Shoemaker returned to the United States and, following a tour at the Pentagon, he returned for his third tour of duty in Vietnam as Chief of Staff for the 1st Cavalry Division. In 1969 he became Assistant Division Commander of the 1st Cavalry Division. Shoemaker then served as Commander, 1st Cavalry Division and Commander, III Corps. In 1977, Shoemaker was assigned as Deputy Commander, United States Army Forces Command (FORSCOM), and a year later was promoted to general and became commander of FORSCOM.

==Awards and decorations==
| | Combat Infantryman Badge (2nd award) |
| | Army Master Aviator Badge |
| | Senior Parachutist Badge |
| | Army Distinguished Service Medal |
| | Silver Star |
| | Legion of Merit |
| | Distinguished Flying Cross |
| | Bronze Star Medal |
| | Air Medal with bronze award numerals 45 |
| | Army Commendation Medal with oak leaf cluster |
| | Army Presidential Unit Citation |
| | Valorous Unit Award |
| | Army Meritorious Unit Commendation |
| | American Campaign Medal |
| | World War II Victory Medal |
| | Army of Occupation Medal |
| | National Defense Service Medal with oak leaf cluster |
| | Korean Service Medal with one bronze service star |
| | Vietnam Service Medal with seven service stars |
| | Vietnam Army Distinguished Service Order, 1st class |
| | Vietnam Gallantry Cross with palm |
| | Vietnam Armed Forces Honor Medal, 1st class |
| | Korean Presidential Unit Citation |
| | Vietnam Gallantry Cross Unit Citation |
| | United Nations Korea Medal |
| | Vietnam Campaign Medal |

==Later life==
Shoemaker retired from the army in 1982 to the Fort Hood area, and remained active in community service. He served eight years as the elected Bell County Commissioner. He also backed a campaign that resulted in the establishment of Texas A&M University–Central Texas near Fort Hood. Some of his other civic activities include President and advisor to the President of the 1st Cavalry Division Association, President of the Heart of Texas Council of the Boy Scouts, and as President of the Fort Hood Chapter of the United Way.
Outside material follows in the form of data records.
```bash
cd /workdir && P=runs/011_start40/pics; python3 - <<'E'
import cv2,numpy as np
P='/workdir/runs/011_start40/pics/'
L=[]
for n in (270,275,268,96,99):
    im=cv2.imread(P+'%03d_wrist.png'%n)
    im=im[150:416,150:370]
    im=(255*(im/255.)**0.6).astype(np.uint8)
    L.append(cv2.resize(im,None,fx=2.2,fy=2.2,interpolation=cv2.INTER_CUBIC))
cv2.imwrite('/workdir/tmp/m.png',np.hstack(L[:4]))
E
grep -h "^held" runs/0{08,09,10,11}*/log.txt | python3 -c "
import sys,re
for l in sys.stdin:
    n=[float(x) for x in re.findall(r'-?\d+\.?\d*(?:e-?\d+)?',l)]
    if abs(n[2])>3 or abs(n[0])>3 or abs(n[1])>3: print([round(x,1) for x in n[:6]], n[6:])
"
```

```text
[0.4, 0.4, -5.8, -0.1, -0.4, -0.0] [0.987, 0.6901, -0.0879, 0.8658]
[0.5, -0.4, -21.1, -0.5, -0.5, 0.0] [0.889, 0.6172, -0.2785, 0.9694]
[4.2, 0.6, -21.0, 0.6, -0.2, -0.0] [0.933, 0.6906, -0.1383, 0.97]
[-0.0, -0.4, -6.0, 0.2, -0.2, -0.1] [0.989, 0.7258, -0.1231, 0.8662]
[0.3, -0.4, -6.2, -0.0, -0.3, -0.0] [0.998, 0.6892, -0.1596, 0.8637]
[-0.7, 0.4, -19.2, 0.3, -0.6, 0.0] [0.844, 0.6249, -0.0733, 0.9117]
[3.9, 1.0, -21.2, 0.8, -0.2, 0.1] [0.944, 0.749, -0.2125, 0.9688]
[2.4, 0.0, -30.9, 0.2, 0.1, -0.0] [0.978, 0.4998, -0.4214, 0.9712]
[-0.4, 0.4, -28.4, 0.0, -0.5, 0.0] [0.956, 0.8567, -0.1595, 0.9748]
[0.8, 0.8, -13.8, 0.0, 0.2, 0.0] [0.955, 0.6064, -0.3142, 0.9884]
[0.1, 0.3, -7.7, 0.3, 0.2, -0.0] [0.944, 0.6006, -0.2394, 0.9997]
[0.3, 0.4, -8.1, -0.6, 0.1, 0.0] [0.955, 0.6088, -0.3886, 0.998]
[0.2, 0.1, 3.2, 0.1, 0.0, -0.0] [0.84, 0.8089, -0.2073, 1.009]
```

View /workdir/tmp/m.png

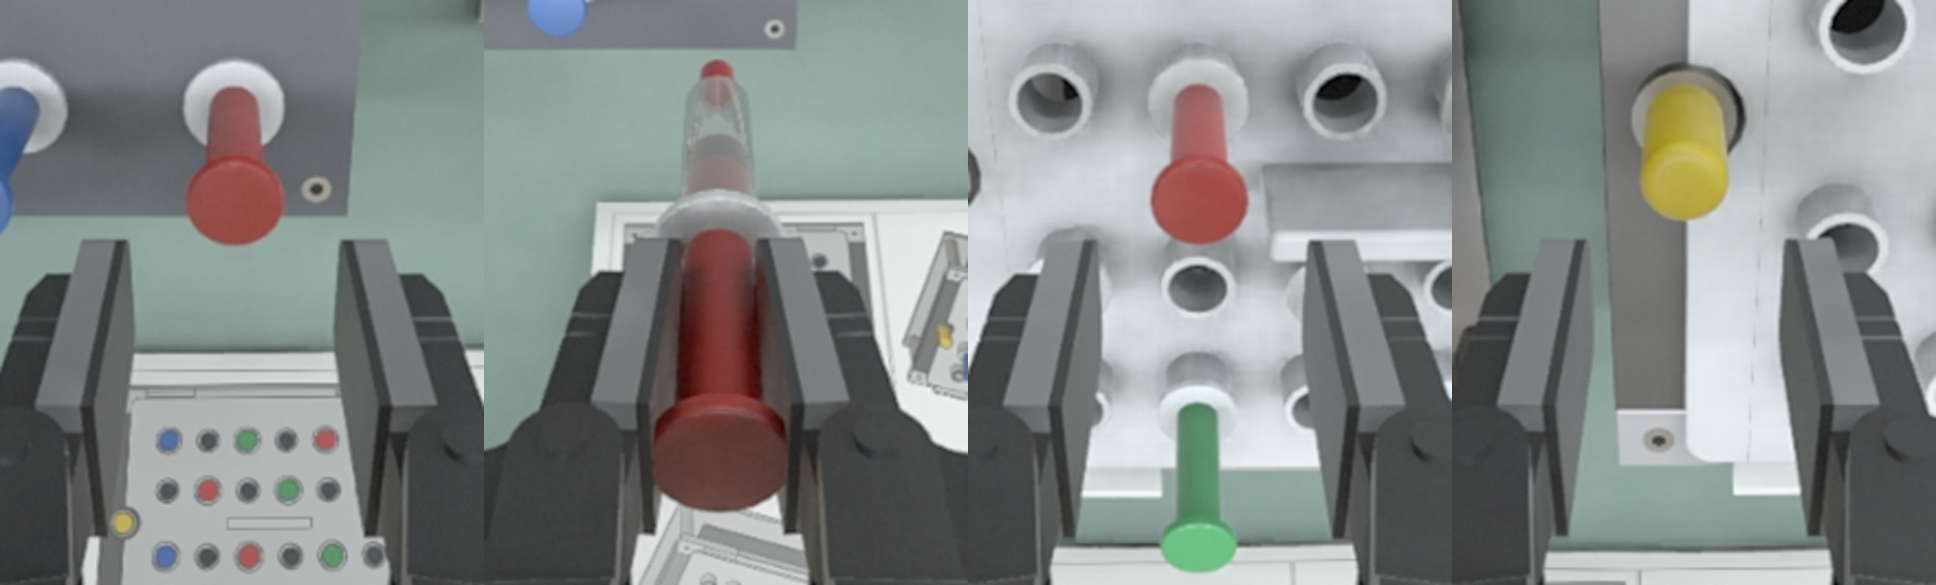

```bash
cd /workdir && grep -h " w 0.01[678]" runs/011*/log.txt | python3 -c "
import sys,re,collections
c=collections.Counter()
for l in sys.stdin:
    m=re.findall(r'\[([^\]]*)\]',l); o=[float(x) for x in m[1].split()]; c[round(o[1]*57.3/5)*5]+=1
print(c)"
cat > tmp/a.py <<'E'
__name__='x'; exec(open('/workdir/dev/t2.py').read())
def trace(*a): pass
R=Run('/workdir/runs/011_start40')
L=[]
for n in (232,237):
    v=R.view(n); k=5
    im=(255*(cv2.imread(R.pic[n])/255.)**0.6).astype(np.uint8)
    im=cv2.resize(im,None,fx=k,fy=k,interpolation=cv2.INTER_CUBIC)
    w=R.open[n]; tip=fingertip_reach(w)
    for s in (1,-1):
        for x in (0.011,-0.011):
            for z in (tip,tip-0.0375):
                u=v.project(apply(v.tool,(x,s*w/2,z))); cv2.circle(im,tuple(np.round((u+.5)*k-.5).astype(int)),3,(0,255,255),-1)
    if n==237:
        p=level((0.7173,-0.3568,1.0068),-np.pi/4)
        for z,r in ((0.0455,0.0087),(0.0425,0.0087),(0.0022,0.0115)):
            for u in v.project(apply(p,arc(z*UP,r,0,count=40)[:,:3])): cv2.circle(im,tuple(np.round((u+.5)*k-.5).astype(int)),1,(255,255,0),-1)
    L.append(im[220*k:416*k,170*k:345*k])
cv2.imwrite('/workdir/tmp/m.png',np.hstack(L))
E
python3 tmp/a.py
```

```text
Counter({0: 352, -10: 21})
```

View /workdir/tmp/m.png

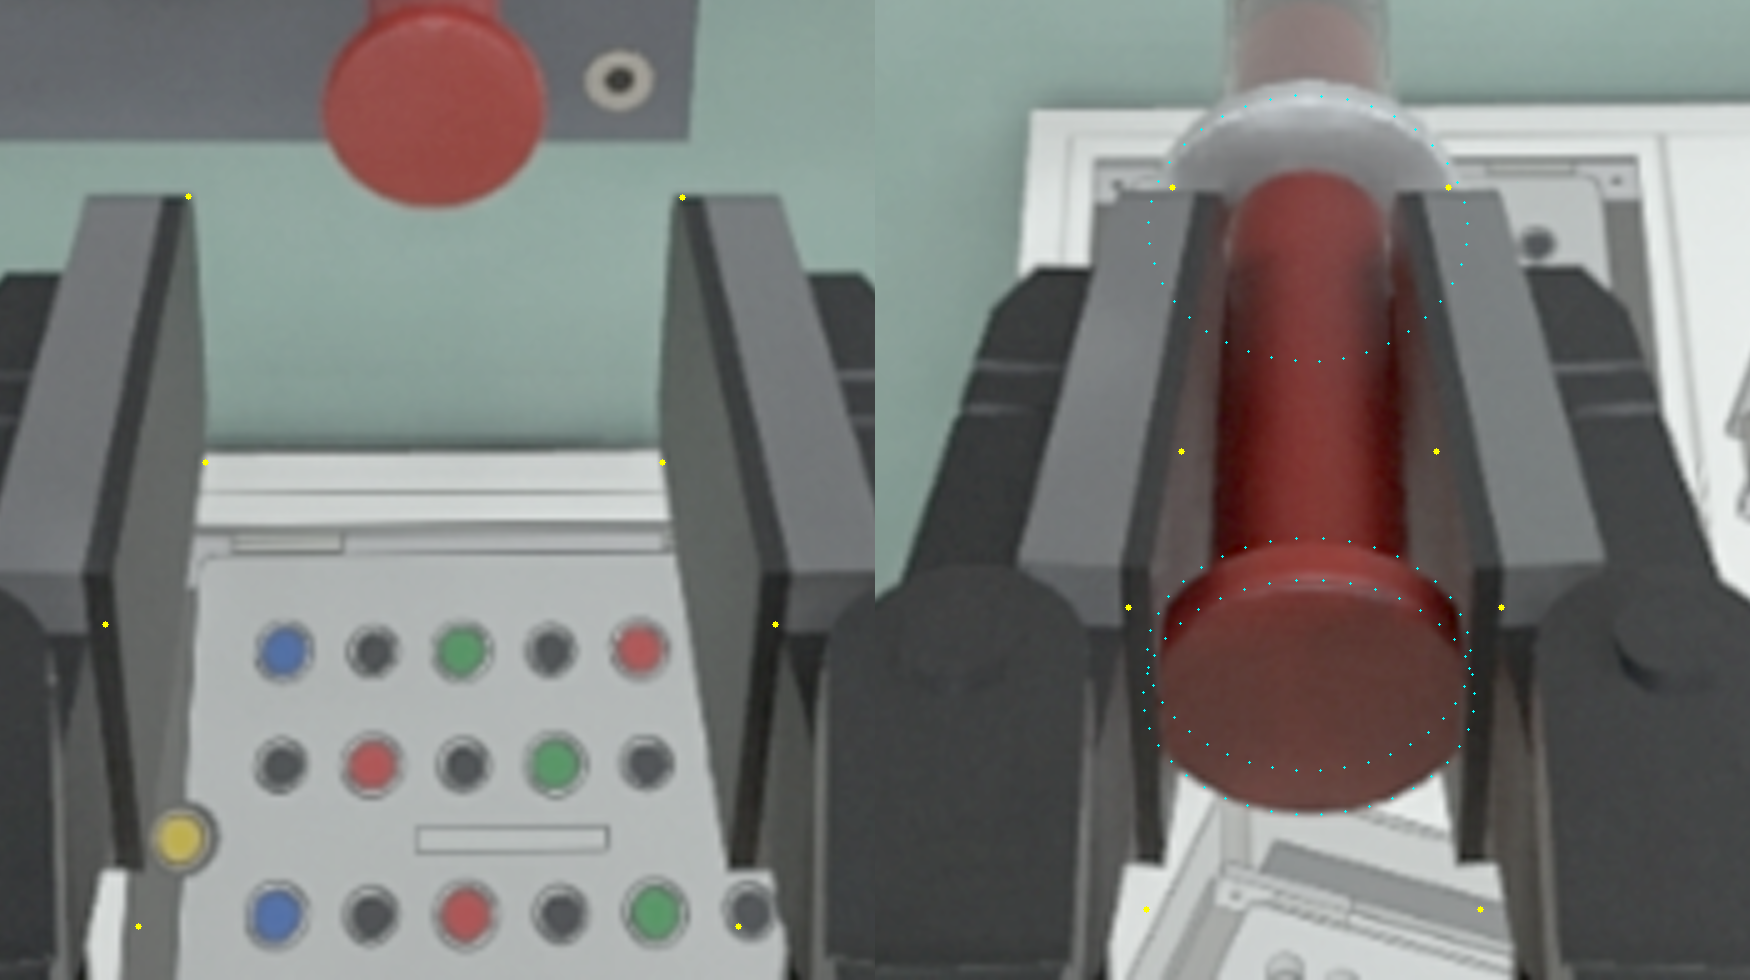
Shoemaker was inducted in the United States Army Operational Testers' Hall of Fame in 2002, and in 2004, he was awarded the Distinguished Graduate Award by the Association of Graduates, the United States Military Academy alumni association. He was also inducted as a member of the Army Aviation Hall of Fame in 1983.

Shoemaker died on 21 June 2017, at a hospital in Harker Heights, Texas, at the age of 93. He established the high school, named after him, in Killeen, Texas.